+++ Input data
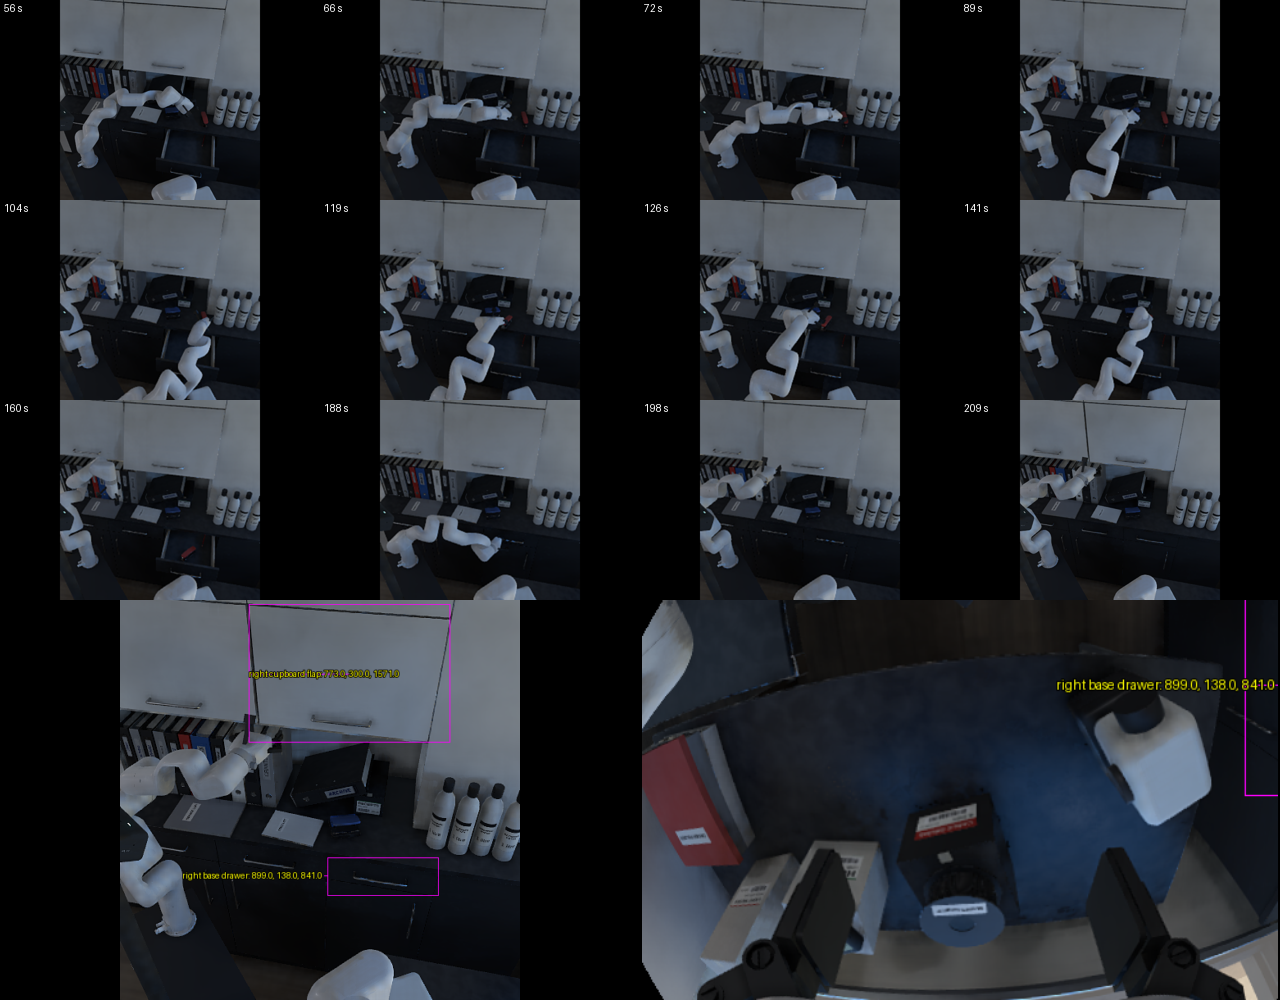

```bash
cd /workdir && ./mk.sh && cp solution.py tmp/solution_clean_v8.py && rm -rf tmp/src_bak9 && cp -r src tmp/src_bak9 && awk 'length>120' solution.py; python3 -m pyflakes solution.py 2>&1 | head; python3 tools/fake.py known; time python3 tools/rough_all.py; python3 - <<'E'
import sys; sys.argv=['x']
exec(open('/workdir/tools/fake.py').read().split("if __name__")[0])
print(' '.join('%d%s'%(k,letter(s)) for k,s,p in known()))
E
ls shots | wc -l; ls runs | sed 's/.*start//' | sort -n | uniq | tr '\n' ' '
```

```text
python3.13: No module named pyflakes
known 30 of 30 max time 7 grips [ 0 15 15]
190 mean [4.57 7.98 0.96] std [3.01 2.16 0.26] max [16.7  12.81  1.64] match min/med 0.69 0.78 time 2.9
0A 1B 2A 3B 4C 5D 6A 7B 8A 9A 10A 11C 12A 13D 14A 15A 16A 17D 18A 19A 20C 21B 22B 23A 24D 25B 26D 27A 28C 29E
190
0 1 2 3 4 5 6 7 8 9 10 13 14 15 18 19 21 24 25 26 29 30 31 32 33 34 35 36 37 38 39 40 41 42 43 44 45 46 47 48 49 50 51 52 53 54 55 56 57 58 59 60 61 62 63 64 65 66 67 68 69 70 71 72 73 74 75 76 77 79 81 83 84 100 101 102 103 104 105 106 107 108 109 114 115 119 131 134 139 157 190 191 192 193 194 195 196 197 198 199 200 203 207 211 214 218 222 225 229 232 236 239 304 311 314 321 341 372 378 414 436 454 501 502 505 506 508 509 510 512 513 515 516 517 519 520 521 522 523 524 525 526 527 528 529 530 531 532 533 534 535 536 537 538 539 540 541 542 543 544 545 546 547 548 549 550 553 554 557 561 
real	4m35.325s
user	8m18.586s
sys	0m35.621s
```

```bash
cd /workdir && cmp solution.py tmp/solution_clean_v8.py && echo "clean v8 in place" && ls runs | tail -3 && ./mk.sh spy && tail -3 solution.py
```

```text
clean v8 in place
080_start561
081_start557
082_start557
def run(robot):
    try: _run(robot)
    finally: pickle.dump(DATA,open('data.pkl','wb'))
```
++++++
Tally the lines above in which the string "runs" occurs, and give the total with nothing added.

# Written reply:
2